OLSZEWSKI: The state goes and inspects barber shops in the Commonwealth of Pennsylvania. If we can inspect barbershops for proper equipment, I don't know why we can't inspect dental offices. It just seems a bit absurd that we don't.
That's not all that seems absurd to Olszewski. While the DA got a second-degree felony conviction against Dr. Mazula, the state dental board -- which wouldn't talk to us because of a related investigation -- merely suspended his license. Now that suspension has passed. Today, Dr. Mazula -- who also wouldn't talk on-camera -- is eligible to get his license back, meaning he could return to practicing dentistry while still on probation for the involuntary manslaughter of Jonathan Walski.
OLSZEWSKI: I think the dental board really needs to reevaluate itself and has to ask itself what kind of consequences are there for oral surgeons and dentists who act as recklessly and with such total disregard for the safety of a young child to kill the child? What comes of that? The answer as demonstrated by the board is not much.
MABREY: What were they doing? Just protecting one of their own?
OLSZEWSKI: I think that's certainly an argument that can be made. And if the board wants to take the position that this is the kind of person we want to practice dentistry in the Commonwealth of Pennsylvania, God help all of us.
Even with the deaths and serious injuries, the debate among dentists isn't whether children should be sedated at all, but who should be doing it. Most medical fields recognize anesthesia as a specialized area of care. Even veterinarians have a specialty. Dentists do not. To find out why, we asked Dr. Tim Rose, president of the American Dental Association.
MABREY: Other disciplines do recognize anesthesiology. I mean, even veterinary medicine. Is it more important to anesthetize my cat than it is to anesthetize a child?

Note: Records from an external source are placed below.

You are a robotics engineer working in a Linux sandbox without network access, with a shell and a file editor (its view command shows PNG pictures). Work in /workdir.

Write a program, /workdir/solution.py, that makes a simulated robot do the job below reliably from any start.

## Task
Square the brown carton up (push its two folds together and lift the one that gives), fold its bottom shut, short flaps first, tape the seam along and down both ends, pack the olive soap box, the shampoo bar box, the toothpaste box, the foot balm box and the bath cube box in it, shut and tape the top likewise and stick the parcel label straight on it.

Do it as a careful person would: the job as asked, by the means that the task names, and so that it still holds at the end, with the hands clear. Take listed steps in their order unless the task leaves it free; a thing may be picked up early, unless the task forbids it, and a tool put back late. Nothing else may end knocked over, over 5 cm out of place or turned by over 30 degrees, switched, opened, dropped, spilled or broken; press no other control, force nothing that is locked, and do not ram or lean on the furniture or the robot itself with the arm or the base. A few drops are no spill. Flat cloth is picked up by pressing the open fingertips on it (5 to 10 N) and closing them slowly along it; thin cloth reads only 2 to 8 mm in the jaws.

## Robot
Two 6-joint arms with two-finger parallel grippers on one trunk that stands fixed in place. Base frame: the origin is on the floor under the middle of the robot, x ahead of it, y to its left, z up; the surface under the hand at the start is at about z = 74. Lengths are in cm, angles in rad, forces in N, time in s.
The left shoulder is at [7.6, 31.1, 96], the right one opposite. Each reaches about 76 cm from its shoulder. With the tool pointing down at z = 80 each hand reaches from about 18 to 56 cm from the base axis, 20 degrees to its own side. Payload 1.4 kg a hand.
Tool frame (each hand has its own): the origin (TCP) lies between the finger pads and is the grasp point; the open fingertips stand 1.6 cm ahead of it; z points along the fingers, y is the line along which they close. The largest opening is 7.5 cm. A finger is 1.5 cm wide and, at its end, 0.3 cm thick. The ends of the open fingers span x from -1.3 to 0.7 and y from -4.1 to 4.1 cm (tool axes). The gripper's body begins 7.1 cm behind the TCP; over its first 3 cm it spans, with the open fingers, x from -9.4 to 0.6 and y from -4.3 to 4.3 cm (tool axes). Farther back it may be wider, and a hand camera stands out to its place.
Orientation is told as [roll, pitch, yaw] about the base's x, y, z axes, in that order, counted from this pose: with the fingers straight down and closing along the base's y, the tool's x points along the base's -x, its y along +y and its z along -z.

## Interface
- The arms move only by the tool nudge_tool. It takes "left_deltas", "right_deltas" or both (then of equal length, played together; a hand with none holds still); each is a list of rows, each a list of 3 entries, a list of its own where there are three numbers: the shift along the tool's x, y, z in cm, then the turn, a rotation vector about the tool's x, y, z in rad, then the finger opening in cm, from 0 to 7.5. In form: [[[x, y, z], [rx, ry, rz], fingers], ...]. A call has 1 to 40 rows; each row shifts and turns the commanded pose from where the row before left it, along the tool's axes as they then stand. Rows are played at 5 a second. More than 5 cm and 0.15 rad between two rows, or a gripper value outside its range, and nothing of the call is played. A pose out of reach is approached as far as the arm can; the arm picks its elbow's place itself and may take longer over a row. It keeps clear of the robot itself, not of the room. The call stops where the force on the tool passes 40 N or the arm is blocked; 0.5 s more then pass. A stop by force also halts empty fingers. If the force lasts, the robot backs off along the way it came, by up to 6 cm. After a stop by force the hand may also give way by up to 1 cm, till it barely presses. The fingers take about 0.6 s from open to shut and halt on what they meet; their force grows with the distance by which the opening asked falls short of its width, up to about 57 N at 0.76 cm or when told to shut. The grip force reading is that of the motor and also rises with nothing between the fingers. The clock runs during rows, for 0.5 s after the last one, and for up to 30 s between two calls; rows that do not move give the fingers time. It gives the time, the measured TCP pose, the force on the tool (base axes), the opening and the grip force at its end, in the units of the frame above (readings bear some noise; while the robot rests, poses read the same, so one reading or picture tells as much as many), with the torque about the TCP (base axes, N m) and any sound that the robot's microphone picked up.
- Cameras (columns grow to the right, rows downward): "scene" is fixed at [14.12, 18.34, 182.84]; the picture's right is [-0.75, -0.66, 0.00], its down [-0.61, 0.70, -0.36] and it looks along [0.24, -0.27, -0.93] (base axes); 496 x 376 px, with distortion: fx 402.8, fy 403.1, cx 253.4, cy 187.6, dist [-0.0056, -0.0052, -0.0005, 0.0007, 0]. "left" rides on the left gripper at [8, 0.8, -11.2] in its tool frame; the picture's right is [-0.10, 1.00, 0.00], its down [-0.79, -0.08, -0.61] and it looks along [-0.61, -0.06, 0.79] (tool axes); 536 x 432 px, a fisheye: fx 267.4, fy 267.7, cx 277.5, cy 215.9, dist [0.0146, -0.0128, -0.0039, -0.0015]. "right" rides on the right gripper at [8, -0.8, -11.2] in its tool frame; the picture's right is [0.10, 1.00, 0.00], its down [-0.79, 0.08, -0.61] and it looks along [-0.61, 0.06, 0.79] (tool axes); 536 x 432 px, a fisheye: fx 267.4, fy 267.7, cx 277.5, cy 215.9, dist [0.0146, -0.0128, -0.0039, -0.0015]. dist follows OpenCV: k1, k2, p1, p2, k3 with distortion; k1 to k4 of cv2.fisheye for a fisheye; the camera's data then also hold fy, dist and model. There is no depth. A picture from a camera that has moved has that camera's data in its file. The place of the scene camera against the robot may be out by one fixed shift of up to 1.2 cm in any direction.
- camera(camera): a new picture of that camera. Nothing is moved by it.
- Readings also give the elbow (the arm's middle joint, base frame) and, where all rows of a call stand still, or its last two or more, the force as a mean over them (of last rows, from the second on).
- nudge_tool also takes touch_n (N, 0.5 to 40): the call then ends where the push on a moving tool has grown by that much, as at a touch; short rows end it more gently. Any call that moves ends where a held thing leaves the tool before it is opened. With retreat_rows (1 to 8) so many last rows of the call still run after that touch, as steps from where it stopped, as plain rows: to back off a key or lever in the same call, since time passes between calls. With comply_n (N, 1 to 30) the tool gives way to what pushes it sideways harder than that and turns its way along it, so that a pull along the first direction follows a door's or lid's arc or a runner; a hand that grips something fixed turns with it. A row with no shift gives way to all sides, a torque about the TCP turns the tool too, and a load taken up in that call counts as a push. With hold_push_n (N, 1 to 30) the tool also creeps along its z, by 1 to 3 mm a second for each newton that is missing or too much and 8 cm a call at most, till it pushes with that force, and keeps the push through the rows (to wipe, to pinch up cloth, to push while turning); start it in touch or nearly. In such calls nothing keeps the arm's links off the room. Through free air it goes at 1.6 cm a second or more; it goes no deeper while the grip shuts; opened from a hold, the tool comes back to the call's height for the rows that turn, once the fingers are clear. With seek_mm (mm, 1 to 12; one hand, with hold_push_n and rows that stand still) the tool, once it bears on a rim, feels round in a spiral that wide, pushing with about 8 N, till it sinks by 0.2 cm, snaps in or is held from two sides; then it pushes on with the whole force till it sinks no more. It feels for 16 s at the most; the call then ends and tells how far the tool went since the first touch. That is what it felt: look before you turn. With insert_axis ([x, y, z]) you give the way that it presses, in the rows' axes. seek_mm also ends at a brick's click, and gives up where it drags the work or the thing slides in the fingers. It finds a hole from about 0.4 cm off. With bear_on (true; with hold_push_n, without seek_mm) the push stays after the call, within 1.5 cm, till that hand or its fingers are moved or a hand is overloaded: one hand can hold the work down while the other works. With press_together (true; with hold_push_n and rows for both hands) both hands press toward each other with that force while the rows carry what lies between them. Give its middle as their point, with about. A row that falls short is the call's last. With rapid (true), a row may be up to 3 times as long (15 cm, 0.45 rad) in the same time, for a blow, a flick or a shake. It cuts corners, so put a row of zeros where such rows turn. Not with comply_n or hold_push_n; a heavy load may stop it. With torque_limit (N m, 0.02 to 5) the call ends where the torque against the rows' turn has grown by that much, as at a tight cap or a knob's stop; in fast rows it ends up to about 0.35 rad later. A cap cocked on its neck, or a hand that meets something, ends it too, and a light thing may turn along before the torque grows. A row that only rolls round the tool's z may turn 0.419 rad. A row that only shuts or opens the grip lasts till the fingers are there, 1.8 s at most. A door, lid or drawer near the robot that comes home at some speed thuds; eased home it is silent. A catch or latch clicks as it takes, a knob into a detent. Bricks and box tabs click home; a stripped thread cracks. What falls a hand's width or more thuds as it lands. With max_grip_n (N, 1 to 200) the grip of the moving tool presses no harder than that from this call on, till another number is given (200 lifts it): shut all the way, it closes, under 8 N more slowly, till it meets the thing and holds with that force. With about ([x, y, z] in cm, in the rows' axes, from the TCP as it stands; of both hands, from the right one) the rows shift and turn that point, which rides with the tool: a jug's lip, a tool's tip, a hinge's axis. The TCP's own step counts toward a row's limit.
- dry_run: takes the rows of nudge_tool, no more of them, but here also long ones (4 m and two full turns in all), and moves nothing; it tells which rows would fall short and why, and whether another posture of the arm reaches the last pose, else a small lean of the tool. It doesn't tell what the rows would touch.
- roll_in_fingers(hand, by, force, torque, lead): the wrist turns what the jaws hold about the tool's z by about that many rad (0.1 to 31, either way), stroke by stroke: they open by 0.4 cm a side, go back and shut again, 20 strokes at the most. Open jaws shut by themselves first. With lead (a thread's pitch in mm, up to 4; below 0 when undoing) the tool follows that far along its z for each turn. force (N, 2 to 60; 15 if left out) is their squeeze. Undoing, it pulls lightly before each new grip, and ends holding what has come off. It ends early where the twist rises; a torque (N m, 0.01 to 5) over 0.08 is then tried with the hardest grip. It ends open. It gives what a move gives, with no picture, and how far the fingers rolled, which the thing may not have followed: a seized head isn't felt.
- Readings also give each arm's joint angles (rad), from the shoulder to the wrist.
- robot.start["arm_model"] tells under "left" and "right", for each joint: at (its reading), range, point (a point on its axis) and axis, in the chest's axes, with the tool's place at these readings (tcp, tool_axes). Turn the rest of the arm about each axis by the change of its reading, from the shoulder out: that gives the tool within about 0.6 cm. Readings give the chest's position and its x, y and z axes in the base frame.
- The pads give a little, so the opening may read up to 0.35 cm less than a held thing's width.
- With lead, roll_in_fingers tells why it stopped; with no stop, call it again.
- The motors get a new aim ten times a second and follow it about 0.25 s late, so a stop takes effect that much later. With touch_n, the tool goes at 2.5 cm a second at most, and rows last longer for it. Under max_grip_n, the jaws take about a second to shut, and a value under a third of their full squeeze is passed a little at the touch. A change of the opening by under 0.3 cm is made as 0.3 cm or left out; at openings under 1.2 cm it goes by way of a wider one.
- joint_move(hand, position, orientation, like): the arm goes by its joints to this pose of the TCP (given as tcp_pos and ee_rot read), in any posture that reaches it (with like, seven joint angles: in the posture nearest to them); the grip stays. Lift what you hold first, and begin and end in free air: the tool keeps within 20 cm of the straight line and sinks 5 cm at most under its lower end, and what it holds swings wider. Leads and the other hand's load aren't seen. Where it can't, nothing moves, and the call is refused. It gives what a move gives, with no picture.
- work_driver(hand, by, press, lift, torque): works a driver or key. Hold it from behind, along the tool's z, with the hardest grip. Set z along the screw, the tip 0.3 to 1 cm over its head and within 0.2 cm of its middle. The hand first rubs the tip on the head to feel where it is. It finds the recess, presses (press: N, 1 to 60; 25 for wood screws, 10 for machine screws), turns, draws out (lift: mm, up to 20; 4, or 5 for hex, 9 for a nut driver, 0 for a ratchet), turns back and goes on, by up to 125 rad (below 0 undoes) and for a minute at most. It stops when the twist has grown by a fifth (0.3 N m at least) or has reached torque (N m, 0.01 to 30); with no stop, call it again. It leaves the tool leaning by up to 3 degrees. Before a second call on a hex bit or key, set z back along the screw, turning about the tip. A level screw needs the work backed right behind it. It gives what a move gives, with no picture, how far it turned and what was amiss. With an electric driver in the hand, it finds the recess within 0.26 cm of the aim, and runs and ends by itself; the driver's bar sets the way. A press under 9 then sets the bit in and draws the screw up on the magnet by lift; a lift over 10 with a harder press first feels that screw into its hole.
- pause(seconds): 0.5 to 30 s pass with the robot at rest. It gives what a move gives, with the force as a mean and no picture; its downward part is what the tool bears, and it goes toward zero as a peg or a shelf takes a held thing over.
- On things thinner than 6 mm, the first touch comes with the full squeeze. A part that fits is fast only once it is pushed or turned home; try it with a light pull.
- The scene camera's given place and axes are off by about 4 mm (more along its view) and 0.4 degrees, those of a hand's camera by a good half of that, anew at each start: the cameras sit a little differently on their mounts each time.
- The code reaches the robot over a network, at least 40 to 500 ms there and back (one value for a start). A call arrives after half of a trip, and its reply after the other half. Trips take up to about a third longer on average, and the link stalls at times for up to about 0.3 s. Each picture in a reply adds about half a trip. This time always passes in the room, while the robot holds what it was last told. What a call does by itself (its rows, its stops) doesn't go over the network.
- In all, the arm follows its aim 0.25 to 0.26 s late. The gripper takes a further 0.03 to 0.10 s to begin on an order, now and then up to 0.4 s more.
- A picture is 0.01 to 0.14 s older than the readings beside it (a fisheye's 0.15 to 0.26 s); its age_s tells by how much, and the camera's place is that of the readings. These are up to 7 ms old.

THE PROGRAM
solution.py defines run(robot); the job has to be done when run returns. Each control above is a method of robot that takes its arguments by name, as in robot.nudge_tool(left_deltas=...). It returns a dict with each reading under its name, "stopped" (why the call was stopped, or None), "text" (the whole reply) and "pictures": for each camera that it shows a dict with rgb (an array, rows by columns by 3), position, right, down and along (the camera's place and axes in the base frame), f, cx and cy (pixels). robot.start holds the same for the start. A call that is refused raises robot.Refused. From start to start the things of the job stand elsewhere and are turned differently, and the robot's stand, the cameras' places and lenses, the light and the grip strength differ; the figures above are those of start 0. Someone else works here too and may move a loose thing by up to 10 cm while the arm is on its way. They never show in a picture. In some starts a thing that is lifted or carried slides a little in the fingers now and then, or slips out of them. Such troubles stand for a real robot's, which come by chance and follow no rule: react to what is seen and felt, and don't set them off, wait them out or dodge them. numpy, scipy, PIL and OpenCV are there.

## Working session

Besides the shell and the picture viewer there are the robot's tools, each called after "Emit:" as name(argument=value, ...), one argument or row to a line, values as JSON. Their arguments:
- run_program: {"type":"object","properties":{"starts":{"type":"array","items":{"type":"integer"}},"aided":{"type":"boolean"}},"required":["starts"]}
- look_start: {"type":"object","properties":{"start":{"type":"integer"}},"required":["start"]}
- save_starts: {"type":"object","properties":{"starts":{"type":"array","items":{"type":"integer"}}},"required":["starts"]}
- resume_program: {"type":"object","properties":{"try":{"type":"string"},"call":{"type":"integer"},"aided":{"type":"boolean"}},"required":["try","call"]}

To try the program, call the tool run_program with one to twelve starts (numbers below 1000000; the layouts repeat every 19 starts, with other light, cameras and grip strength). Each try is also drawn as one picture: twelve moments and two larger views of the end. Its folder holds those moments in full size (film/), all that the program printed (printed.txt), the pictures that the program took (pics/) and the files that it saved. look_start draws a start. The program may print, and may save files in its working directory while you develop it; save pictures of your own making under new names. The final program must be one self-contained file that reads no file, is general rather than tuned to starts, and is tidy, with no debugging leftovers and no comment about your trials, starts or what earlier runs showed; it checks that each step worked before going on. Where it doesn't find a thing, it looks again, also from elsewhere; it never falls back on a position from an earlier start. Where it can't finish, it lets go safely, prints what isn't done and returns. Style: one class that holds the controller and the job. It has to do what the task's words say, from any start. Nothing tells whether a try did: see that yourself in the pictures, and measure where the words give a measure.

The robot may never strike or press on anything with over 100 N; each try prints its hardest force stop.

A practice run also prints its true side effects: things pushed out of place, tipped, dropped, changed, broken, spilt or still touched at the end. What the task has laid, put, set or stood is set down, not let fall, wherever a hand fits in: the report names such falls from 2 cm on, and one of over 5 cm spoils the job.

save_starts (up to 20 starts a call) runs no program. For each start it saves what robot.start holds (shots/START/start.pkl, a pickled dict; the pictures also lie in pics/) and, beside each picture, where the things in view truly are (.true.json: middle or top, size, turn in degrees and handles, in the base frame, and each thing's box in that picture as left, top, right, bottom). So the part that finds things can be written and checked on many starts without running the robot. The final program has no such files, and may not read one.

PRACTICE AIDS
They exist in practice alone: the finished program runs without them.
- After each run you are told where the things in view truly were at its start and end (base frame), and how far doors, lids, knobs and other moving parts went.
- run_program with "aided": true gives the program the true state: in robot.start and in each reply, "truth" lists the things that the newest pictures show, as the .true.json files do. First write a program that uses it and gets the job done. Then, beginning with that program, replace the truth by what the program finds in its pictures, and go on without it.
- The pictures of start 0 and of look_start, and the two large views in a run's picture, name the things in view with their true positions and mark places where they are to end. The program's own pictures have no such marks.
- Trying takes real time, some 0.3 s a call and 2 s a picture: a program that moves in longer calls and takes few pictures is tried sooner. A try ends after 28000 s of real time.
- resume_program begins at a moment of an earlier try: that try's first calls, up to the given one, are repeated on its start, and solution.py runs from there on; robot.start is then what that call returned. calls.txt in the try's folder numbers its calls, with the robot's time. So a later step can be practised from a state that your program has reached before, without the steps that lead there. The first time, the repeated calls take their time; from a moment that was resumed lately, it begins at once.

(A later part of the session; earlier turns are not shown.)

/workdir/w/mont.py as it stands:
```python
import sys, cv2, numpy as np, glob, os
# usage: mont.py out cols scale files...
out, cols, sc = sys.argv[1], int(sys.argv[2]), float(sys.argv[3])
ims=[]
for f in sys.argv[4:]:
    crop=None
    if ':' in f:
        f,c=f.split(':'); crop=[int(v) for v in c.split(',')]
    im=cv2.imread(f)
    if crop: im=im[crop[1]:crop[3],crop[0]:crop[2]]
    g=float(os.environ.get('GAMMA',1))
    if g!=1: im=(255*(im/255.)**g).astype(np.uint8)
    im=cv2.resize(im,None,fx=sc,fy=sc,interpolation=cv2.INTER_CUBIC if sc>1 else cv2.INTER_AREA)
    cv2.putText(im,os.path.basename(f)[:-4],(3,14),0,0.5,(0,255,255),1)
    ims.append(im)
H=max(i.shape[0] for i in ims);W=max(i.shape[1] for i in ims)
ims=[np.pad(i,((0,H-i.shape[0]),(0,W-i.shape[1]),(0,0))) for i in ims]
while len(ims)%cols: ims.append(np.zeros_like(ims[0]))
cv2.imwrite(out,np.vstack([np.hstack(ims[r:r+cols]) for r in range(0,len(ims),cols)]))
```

ROSE: The issue here is not whether you're going to anesthetize your cat or a child. And the sense of the American Dental Association now is that there's ample opportunity and ample availability of certified, regulated, controlled and trained professionals to deliver that kind of care.
MABREY: The Walskis and the Shimshocks are educated people. They thought they were doing what was best for their children. How did their children end up dead, and the ADA is not taking a leading role in saying, "We need to make sure that this is a specialty?"
ROSE: We don't have within the dental profession a need for those people. We have people that are currently trained to deliver those kinds of services. There's also an abundant number of anesthesiologists in the medical community can do these same types of procedures.
And most of the dentists and oral surgeonwe talked to agreed. They say cases like these are rare. But for people like the California Dental Board's Dr. Hartman, even one death is too many. For them, the issue is simple -- each child who walks into a dentist's office should walk out.
HARTMANN: A child doesn't have to die in a dental office, and especially if it was a child that was being treated negligently and because the practitioner didn't know what they were doing. We don't want any deaths in the dental office. We don't need any deaths in the dental office.
DAVID WALSKI: They winged it. That's what they did, is they winged it. They knew that they didn't have the equipment with them necessary to do a three-year-old child. And they winged it. To me, that was a lack of concern for us and for their other patients that went through the same procedure probably, but were lucky. And they came home with their children.